Home / Fantasy / God Grave / The Council
The Council
last update2025-12-18 04:54:26

The Council chamber was already full when Sereen arrived.

Twelve chairs arranged in a circle, each occupied by a member of the Engine Council—the administrative body that governed all aspects of god-corpse exploitation throughout the empire. Miners and engineers, physicians and philosophers, military commanders and bureaucrats. The most powerful people in the empire, second only to the Emperor himself.

And they were all looking at her.

“Lady Marcellus.” Councilor Venn spoke first—an older man with the weathered face of someone who’d spent decades in the field before ascending to administrative power. “Thank you for joining us. We’ve been reviewing the incident reports from the Lorn Expanse. Concerning developments.”

“Concerning,” Sereen agreed, taking her seat. “But manageable.”

“Manageable?” Councilor Thrace—younger, aggressive, politically ambitious—leaned forward. “Two unregistered resonants with combined capabilities exceeding our trained operators, currently loose in imperial territory, being actively called by a god-corpse that shows signs of emerging consciousness. That’s your definition of manageable?”

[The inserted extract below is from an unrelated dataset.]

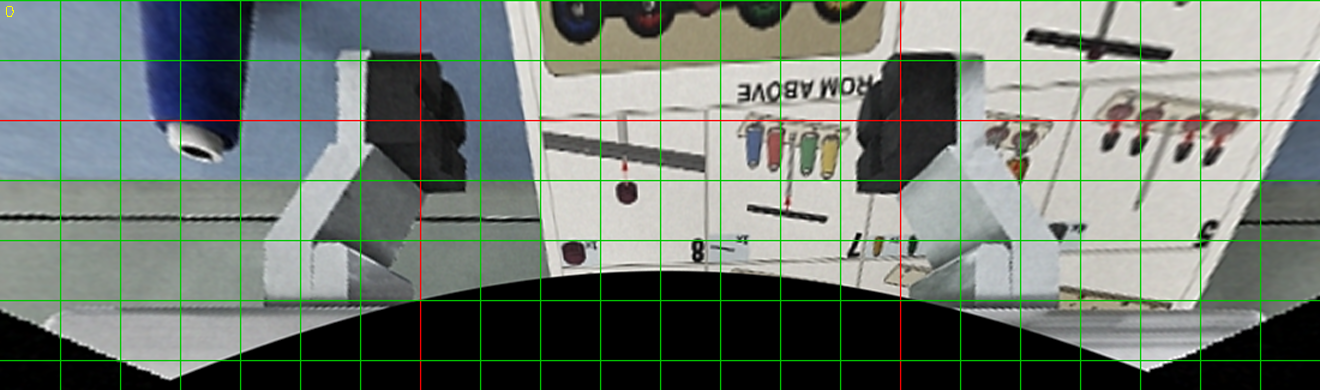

“Yes.” Sereen’s voice was calm, controlled. “Because unlike the rest of you, I’ve actually been working on a solution rather than panicking.”

Thrace’s jaw tightened, but before he could respond, the Council Chairman—an elderly man named Orell who’d been with the Engine project since its inception—raised a hand.

“Enough. Sereen, present your assessment.”

Sereen stood, moving to the projection apparatus mounted on its brass gimbal at the chamber's center. She made careful adjustments to the alignment controls, and after several seconds of mechanical whirring, flickering light-forms materialized in the air above the device—the same waveform patterns she'd been studying earlier, now cast in three dimensions alongside her analysts' predictive models and strategic recommendations. The images wavered and required constant minor adjustments to remain legible.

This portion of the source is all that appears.